Monday, October 25, 2010

Legendary Science Fiction Writer Madeleine L'Engle Judges 1970s Scholastic Writing Awards

Image: Madeleine L'Engle. Juror for The Scholastic Writing Awards, Short Story Division. Literary Calvacade, 1973.

Sci-fi author Madeleine L’Engle enjoyed careers as a librarian and an actress by the time she judged short stories for the Scholastic Art & Writing Awards in the early 1970s. But like the young writers whose work she evaluated, she was no stranger to criticism. L’Engle’s best known work, the sci-fi children’s classic A Wrinkle in Time, was initially rejected by dozens of publishers in the early 1960s. Why? According to Madeleine L’Engle: “A Wrinkle in Time had a female protagonist in a science fiction book, and that wasn’t done.”

L’Engle drew inspiration for the Newberry-winning book from several places: a camping trip in the American west, time travel, her family’s farmhouse in Connecticut and a book on quantum physics. But in addition to having a female protagonist (awkward, mousy-haired Meg Murry), the manuscript also drew criticism for its religious references, and because many publishers didn’t initially see it as a young adult book. By a stroke of luck the manuscript came into the hands of an editor who was supportive of the work, and the book was published in 1962. A Wrinkle in Time became the first book in a science fiction quartet that includes A Wind in the Door, Many Waters and A Swiftly Tilting Planet. A Wrinkle in Time has never been out of print and has been republished in numerous editions.

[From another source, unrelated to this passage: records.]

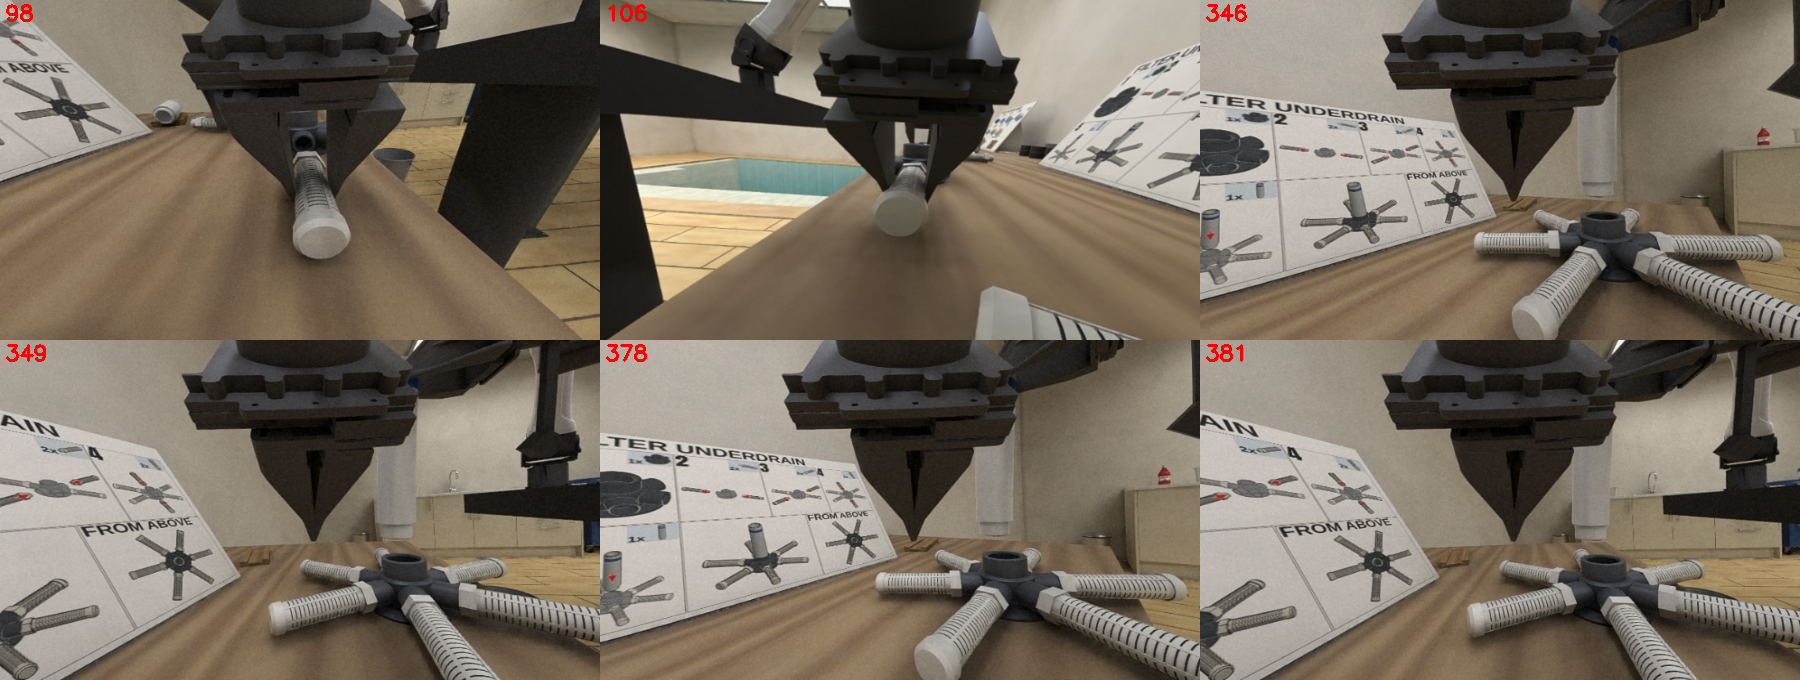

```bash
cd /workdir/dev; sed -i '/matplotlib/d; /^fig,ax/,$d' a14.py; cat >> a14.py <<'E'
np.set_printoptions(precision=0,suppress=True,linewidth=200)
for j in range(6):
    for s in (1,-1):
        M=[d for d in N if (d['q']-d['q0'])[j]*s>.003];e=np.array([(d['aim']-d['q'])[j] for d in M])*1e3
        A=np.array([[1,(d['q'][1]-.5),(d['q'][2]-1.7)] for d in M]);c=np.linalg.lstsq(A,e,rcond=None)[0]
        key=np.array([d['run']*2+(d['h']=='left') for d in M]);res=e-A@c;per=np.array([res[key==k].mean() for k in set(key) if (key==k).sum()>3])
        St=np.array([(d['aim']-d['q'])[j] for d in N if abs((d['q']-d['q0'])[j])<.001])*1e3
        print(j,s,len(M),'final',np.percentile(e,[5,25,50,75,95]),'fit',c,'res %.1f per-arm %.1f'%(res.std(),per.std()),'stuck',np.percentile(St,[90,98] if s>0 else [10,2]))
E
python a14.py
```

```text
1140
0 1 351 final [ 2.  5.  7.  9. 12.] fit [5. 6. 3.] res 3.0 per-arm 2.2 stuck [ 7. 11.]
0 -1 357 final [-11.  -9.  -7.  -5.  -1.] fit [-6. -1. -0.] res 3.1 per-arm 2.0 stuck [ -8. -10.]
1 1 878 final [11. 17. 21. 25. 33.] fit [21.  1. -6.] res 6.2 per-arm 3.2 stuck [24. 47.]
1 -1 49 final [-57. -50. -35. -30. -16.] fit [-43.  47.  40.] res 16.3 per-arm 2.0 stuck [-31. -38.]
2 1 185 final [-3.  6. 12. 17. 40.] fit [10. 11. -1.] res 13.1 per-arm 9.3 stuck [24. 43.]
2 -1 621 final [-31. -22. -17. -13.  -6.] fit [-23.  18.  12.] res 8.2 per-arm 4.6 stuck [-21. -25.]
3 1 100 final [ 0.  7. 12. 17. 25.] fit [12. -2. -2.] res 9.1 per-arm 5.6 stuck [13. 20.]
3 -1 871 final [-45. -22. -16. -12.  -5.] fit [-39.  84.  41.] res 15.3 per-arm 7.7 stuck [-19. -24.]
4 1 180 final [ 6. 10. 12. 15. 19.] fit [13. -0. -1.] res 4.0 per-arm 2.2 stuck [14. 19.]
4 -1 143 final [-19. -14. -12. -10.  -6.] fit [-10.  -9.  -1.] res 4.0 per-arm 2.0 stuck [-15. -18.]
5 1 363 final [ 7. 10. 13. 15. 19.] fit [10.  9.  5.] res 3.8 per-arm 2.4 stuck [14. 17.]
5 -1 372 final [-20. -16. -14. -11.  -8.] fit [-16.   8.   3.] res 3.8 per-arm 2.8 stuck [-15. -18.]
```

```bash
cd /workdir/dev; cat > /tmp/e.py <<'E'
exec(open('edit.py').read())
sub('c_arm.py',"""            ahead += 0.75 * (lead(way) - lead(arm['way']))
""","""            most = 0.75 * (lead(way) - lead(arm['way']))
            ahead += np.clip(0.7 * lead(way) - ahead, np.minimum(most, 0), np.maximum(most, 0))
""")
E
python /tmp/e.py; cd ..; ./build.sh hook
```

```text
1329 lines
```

A graphic novel adaptation will be released in Fall 2012.

Of the Award-winning student short stories submitted in 1973, L’Engle commended young writers for their embrace of fiction and fantasy. “I am pleased to note a wider enthusiasm for the world which is beyond the world of provable fact, an awareness of fantasy and fairy tale as vehicles of truth, rather than as escape from truth.”